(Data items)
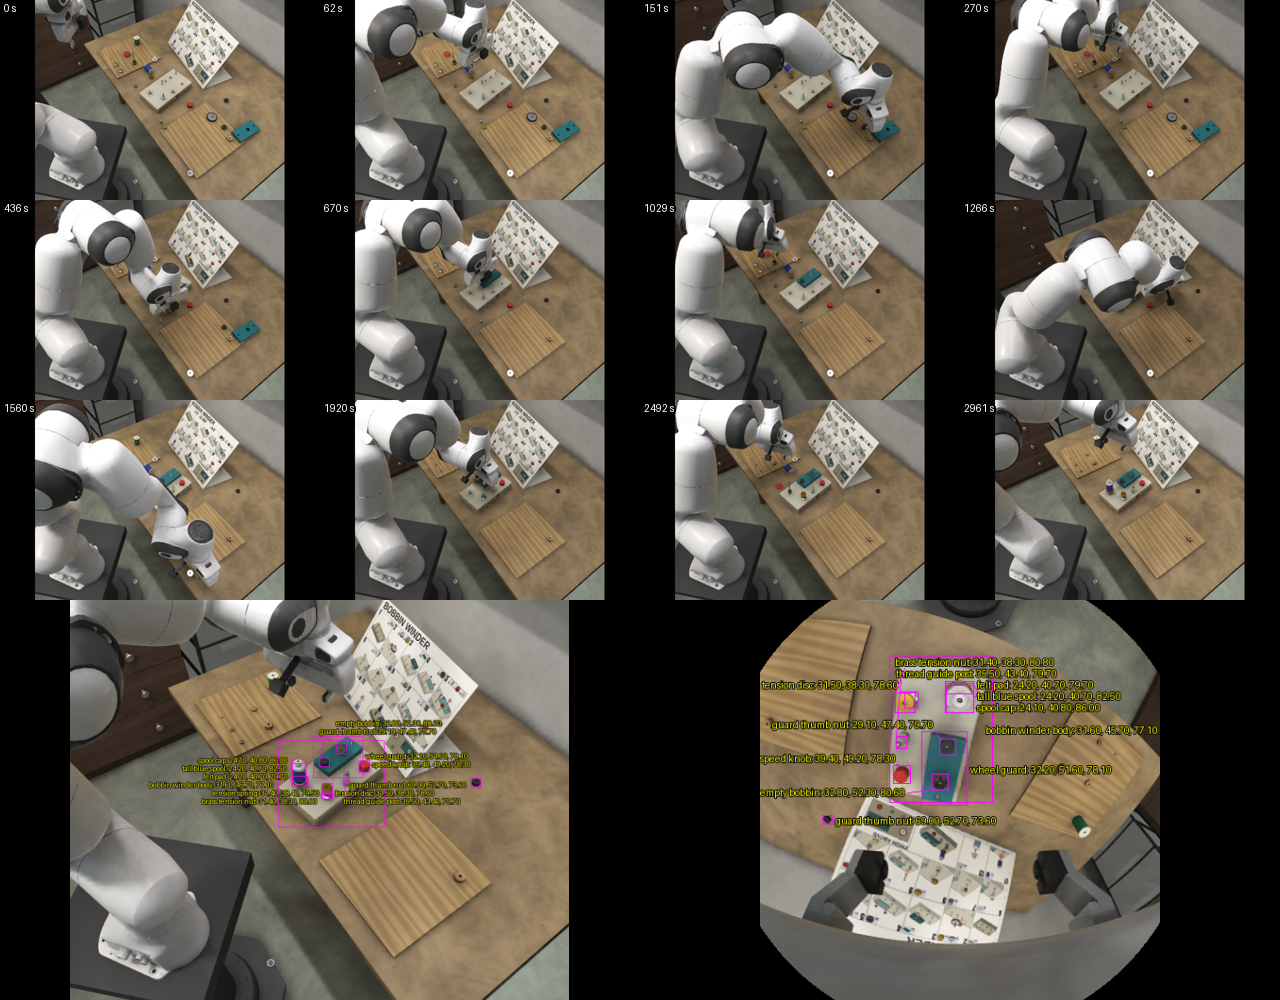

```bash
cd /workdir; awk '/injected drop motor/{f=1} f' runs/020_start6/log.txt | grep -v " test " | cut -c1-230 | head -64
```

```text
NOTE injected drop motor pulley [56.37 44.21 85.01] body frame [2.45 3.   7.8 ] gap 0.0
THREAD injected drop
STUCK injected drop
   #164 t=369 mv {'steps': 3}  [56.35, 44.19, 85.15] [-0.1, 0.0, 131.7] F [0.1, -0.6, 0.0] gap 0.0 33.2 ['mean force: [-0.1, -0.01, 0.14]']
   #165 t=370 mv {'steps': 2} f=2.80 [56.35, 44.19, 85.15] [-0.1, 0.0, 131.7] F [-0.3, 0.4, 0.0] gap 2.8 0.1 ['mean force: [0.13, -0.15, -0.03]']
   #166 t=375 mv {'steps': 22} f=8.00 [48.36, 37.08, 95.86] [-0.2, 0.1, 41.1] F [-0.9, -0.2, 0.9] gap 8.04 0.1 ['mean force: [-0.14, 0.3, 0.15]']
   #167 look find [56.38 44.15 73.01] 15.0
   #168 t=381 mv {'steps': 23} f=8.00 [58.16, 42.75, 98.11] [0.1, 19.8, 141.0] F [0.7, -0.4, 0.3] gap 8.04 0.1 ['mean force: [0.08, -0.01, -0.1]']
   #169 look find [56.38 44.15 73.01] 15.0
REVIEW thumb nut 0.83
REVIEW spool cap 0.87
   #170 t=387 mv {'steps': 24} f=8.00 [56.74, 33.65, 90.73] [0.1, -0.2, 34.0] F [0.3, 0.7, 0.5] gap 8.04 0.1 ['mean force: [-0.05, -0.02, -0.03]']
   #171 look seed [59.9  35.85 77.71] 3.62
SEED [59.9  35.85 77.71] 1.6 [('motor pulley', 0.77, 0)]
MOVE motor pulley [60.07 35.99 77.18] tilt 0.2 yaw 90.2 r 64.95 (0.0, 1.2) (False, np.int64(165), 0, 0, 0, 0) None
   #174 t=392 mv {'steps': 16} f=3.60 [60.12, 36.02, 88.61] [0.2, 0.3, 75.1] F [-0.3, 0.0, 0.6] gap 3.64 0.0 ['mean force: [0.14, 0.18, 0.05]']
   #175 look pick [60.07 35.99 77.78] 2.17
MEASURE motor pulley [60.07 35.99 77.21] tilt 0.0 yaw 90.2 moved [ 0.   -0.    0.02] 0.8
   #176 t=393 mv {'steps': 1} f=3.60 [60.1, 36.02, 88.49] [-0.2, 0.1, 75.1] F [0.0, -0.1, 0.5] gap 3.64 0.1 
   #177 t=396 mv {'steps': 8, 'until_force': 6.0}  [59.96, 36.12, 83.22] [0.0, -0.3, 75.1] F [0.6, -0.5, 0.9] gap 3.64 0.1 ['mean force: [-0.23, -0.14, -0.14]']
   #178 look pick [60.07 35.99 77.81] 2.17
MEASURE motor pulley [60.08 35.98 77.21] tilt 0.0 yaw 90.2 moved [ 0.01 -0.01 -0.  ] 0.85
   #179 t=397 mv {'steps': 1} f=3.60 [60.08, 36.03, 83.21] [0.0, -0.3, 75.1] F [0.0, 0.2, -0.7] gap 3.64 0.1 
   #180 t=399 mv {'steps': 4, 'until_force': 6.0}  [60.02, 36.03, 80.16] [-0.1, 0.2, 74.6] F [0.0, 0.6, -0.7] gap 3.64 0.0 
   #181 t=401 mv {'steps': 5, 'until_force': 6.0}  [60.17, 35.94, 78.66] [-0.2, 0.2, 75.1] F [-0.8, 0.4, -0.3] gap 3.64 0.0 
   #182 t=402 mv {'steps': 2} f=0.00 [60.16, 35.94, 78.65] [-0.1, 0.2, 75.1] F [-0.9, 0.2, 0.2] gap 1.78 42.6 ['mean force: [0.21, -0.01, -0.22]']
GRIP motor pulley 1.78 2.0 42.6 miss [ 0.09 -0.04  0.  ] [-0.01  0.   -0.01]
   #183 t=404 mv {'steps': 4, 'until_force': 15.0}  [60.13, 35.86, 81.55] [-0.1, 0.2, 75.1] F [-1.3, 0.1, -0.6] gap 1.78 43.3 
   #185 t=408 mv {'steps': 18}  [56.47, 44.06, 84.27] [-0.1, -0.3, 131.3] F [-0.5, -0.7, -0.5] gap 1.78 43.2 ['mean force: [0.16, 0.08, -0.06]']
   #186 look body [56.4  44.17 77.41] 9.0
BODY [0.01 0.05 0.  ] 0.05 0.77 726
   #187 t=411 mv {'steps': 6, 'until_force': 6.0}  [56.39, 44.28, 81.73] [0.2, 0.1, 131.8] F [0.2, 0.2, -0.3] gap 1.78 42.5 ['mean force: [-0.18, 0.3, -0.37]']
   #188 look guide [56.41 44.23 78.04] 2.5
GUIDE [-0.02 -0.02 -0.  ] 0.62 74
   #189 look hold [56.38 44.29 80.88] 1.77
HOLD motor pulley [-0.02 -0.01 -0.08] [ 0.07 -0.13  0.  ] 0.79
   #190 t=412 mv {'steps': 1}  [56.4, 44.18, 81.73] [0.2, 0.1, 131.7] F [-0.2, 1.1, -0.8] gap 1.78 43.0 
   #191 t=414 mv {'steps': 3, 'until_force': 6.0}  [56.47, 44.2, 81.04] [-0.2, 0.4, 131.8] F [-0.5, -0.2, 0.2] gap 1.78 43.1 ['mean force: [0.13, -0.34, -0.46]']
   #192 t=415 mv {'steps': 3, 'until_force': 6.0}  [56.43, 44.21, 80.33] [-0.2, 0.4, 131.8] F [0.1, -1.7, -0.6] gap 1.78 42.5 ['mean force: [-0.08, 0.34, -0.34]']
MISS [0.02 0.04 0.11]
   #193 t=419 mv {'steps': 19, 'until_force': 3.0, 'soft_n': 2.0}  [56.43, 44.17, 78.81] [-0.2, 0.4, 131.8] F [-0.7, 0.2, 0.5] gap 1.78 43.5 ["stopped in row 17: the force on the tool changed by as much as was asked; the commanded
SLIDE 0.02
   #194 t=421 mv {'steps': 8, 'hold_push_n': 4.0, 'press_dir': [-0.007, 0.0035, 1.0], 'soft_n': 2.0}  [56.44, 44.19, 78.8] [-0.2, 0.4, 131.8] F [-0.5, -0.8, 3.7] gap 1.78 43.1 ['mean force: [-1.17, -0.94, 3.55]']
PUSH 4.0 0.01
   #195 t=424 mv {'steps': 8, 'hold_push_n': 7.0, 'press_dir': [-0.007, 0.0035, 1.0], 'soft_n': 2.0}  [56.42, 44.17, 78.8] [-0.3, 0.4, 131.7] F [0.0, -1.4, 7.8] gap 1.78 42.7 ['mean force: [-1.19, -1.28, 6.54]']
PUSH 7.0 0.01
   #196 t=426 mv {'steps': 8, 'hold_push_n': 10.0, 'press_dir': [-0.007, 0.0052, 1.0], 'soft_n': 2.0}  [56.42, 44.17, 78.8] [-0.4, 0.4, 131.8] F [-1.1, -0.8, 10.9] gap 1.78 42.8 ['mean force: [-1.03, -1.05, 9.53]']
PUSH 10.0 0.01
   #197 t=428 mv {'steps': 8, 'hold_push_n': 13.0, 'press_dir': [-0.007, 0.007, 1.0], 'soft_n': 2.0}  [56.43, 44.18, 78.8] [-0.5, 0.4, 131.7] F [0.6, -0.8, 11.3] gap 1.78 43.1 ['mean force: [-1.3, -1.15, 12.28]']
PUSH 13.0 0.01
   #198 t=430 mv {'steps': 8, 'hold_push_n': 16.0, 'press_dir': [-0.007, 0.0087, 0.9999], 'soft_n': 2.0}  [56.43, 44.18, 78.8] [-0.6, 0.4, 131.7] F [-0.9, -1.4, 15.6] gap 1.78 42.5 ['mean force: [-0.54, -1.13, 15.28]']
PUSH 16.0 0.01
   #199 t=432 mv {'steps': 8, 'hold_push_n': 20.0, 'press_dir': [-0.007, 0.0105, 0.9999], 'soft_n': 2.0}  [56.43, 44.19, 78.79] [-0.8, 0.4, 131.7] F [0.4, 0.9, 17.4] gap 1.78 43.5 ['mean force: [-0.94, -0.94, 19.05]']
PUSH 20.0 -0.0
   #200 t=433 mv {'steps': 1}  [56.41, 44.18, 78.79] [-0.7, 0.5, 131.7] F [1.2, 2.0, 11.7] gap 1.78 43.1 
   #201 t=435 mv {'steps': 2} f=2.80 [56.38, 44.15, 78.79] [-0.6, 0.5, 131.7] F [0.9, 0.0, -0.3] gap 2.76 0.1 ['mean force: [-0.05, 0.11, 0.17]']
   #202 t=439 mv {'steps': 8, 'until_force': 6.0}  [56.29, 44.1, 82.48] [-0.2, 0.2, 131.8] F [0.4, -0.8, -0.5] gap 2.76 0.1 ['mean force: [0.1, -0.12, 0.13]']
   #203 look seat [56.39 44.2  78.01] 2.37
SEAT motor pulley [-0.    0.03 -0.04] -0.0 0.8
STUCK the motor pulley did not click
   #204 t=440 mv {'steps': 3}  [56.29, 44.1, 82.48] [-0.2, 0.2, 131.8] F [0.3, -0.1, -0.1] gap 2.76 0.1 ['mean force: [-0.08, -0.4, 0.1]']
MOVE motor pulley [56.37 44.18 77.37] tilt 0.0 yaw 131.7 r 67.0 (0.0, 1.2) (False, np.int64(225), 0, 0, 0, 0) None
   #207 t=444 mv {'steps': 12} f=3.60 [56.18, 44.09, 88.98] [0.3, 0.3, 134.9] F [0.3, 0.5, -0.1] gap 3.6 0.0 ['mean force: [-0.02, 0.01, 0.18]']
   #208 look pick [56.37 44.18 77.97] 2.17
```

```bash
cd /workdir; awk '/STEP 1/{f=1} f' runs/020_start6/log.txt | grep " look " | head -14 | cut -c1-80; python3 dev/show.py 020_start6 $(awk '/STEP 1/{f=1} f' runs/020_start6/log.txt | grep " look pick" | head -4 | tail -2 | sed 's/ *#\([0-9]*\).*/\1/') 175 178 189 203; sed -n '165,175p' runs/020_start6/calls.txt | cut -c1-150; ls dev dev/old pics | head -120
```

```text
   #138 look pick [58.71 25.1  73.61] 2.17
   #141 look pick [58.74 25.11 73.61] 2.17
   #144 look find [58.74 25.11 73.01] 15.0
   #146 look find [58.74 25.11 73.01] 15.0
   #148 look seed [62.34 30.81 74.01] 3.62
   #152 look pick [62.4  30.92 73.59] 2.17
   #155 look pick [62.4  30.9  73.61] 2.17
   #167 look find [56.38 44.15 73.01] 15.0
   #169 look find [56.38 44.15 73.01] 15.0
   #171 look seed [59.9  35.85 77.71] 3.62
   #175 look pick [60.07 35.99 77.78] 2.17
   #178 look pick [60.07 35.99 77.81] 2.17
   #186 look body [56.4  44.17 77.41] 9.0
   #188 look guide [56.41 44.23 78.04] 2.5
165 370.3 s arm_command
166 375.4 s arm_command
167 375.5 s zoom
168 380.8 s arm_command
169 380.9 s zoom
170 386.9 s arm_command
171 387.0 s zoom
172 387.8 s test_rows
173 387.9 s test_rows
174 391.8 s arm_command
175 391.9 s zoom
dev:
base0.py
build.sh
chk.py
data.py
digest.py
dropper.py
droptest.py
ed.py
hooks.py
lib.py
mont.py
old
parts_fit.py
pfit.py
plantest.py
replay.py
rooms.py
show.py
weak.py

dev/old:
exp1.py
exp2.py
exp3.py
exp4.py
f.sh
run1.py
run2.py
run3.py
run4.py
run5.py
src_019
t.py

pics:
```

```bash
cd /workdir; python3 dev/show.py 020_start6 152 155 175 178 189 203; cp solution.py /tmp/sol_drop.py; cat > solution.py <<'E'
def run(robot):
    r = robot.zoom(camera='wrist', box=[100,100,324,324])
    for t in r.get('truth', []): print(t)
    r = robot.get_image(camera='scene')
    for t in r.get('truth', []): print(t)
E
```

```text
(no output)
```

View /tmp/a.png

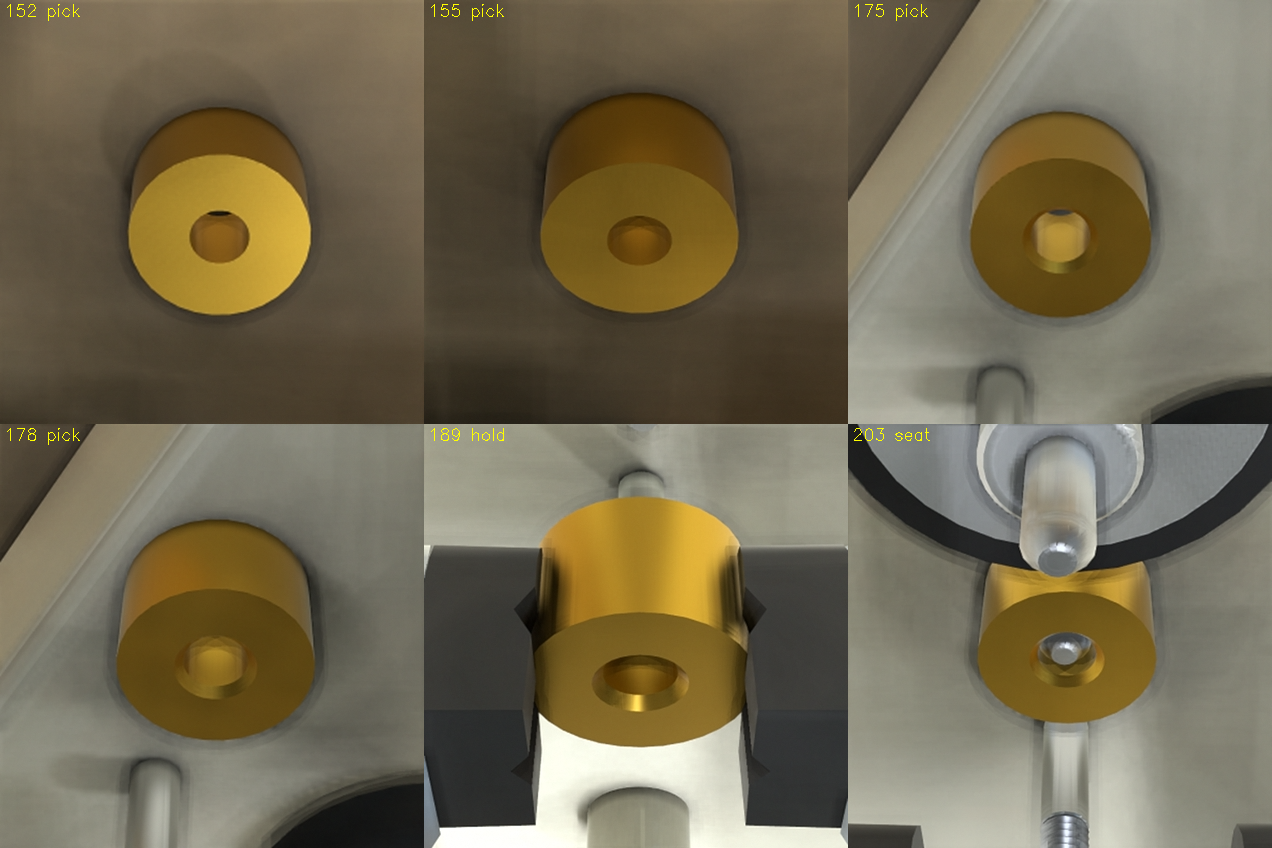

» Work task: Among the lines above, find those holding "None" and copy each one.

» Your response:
MOVE motor pulley [60.07 35.99 77.18] tilt 0.2 yaw 90.2 r 64.95 (0.0, 1.2) (False, np.int64(165), 0, 0, 0, 0) None
MOVE motor pulley [56.37 44.18 77.37] tilt 0.0 yaw 131.7 r 67.0 (0.0, 1.2) (False, np.int64(225), 0, 0, 0, 0) None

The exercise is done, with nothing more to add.